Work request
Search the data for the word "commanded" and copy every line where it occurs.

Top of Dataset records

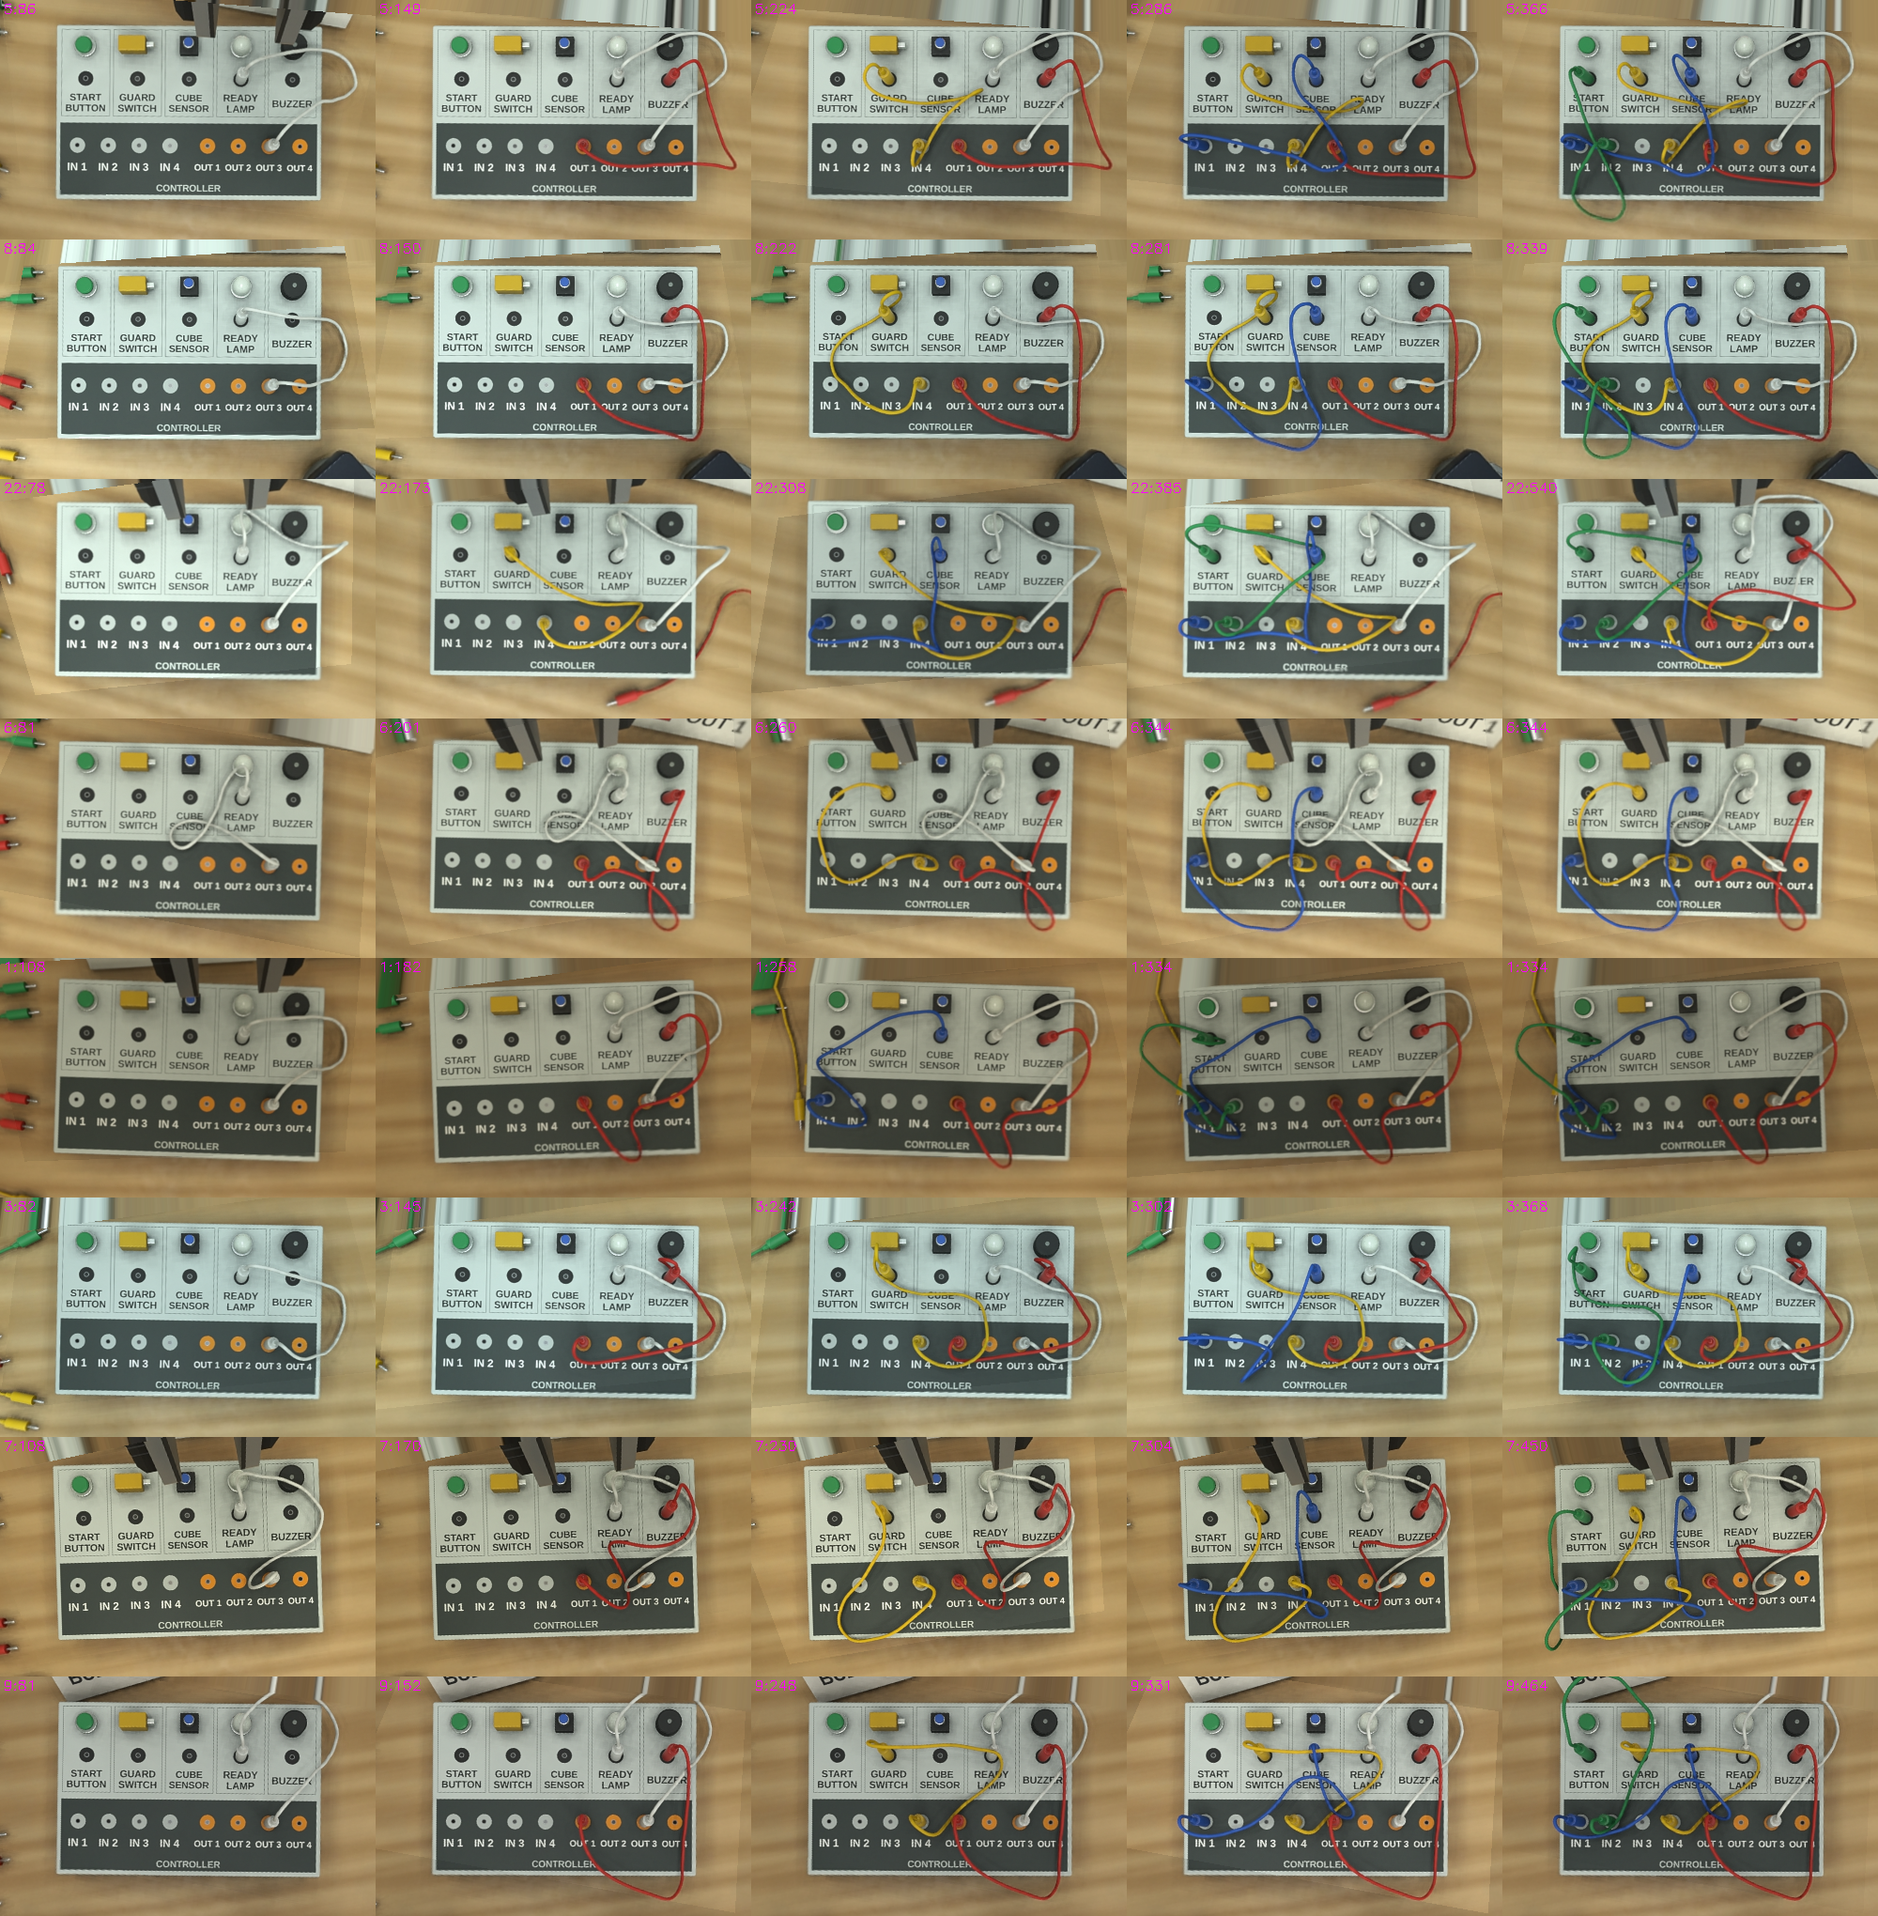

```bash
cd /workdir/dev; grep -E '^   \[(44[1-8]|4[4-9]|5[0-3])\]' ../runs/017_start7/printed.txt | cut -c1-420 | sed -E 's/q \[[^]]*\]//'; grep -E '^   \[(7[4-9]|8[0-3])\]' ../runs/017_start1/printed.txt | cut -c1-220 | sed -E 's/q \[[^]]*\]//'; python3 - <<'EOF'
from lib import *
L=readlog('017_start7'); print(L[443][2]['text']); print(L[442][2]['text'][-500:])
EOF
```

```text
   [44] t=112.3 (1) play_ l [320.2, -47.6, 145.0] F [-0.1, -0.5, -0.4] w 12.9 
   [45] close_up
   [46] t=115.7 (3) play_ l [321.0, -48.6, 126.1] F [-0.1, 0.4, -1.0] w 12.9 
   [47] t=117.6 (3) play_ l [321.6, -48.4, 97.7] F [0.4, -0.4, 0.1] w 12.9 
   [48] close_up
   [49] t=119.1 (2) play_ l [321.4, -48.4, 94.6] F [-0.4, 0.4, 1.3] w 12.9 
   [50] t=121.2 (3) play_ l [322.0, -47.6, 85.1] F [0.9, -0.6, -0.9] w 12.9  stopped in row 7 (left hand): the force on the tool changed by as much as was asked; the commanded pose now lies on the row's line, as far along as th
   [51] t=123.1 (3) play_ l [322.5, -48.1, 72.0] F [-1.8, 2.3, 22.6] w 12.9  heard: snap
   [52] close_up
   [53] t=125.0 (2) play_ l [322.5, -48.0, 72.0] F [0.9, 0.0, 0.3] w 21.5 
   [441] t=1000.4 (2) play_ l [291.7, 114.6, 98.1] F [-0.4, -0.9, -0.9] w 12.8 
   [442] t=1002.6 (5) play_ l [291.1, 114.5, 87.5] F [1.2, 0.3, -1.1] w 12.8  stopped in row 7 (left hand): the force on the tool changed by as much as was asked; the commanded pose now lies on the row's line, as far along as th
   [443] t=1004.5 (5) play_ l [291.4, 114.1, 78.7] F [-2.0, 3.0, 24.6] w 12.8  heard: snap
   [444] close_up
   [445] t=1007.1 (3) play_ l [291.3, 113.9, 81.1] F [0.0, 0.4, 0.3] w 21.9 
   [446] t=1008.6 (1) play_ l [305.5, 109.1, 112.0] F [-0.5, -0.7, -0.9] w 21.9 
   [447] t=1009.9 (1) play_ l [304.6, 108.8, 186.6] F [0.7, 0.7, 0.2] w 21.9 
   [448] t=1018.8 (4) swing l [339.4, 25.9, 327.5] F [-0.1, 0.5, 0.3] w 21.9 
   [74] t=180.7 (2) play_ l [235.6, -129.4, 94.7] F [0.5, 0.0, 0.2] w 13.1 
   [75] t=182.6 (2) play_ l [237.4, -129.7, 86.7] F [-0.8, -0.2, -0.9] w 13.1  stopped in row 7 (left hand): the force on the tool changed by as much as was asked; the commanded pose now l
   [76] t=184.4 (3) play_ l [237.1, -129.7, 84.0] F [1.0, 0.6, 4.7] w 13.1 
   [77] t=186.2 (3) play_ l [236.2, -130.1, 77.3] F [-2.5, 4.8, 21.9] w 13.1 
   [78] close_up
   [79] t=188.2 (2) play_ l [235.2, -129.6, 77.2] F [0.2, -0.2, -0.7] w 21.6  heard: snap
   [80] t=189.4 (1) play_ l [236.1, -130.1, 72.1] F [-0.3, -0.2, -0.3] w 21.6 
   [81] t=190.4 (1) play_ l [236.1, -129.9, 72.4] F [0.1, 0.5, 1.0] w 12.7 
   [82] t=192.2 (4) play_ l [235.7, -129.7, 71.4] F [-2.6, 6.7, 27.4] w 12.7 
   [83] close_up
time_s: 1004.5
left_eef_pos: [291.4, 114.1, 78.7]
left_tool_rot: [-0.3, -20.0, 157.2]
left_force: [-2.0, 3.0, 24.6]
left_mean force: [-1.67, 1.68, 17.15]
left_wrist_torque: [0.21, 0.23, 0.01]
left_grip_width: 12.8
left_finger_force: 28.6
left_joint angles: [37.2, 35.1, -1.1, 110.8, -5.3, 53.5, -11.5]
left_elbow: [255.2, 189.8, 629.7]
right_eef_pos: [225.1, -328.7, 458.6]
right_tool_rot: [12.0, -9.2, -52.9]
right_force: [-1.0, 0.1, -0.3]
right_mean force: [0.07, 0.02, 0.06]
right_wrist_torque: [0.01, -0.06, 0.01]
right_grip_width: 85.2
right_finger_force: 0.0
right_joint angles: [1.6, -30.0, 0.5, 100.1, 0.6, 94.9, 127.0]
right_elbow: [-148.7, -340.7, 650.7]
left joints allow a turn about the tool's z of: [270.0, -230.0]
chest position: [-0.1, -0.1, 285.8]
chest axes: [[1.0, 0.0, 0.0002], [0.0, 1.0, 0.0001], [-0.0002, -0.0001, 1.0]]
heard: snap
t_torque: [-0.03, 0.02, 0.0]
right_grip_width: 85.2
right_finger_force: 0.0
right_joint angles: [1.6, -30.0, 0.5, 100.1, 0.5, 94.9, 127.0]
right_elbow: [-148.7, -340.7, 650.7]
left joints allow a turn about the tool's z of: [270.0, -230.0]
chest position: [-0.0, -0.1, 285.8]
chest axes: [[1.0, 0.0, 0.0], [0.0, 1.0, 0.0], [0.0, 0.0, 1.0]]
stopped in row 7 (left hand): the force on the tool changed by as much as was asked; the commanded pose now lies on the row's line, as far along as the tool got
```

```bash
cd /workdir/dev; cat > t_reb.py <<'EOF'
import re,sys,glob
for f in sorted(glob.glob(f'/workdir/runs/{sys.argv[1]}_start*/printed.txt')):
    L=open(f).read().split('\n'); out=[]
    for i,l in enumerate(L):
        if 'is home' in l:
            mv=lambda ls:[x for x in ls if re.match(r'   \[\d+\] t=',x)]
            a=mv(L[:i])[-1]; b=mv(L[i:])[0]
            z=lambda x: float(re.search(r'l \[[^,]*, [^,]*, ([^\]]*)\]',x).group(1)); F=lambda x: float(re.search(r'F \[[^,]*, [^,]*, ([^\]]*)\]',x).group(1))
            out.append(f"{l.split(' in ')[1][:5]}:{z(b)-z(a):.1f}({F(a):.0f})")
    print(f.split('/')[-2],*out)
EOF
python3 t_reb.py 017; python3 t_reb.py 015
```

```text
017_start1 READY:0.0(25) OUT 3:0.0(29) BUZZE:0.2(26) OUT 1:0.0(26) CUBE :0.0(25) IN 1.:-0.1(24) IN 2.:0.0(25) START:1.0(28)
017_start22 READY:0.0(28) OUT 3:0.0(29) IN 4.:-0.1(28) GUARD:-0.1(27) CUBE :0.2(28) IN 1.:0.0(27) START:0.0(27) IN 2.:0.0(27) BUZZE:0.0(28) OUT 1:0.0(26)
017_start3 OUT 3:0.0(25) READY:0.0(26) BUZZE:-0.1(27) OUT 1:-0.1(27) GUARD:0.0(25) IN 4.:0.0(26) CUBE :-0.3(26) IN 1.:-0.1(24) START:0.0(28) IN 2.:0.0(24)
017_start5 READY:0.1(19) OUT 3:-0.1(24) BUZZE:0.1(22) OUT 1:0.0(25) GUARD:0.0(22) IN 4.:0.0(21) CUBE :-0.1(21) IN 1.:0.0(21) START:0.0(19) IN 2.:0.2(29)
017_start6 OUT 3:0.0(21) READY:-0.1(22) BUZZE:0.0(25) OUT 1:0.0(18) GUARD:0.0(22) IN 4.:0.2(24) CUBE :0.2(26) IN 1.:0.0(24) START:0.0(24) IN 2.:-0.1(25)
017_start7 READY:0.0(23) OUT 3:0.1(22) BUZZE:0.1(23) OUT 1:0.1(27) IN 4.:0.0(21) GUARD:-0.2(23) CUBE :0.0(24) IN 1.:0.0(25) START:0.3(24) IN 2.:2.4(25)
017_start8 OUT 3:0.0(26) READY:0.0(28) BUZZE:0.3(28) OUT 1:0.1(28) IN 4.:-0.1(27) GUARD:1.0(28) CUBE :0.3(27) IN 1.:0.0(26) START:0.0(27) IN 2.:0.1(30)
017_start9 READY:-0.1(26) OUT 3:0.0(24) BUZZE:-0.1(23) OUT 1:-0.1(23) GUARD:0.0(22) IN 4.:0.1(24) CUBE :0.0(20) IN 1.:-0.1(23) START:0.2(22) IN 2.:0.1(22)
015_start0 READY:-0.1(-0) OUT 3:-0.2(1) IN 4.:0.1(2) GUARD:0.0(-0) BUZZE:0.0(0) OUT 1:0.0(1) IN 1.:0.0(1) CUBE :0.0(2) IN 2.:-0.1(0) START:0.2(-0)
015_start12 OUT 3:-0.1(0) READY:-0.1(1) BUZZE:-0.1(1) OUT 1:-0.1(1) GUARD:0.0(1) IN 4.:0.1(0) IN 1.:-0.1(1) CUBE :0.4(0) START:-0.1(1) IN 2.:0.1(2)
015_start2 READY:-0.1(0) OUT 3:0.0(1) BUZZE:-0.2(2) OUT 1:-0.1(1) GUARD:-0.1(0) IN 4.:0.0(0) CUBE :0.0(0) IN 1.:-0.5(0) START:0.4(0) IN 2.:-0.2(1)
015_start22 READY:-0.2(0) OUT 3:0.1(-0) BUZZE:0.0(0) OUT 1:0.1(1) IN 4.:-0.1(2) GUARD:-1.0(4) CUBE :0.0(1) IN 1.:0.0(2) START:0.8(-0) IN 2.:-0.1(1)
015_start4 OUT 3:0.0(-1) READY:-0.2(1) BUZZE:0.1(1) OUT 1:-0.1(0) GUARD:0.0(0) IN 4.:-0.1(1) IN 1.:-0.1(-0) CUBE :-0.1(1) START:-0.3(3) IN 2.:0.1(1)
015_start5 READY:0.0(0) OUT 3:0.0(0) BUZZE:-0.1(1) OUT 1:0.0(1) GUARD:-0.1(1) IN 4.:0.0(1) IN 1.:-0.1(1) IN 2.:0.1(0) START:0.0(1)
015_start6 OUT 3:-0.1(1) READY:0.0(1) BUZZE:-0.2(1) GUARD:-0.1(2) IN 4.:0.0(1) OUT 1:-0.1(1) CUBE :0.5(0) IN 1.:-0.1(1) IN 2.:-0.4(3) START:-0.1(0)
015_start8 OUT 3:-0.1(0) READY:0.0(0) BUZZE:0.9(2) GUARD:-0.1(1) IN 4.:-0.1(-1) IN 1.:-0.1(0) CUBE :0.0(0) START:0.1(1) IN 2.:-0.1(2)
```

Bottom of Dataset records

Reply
   [50] t=121.2 (3) play_ l [322.0, -47.6, 85.1] F [0.9, -0.6, -0.9] w 12.9  stopped in row 7 (left hand): the force on the tool changed by as much as was asked; the commanded pose now lies on the row's line, as far along as th
   [442] t=1002.6 (5) play_ l [291.1, 114.5, 87.5] F [1.2, 0.3, -1.1] w 12.8  stopped in row 7 (left hand): the force on the tool changed by as much as was asked; the commanded pose now lies on the row's line, as far along as th
   [75] t=182.6 (2) play_ l [237.4, -129.7, 86.7] F [-0.8, -0.2, -0.9] w 13.1  stopped in row 7 (left hand): the force on the tool changed by as much as was asked; the commanded pose now l
stopped in row 7 (left hand): the force on the tool changed by as much as was asked; the commanded pose now lies on the row's line, as far along as the tool got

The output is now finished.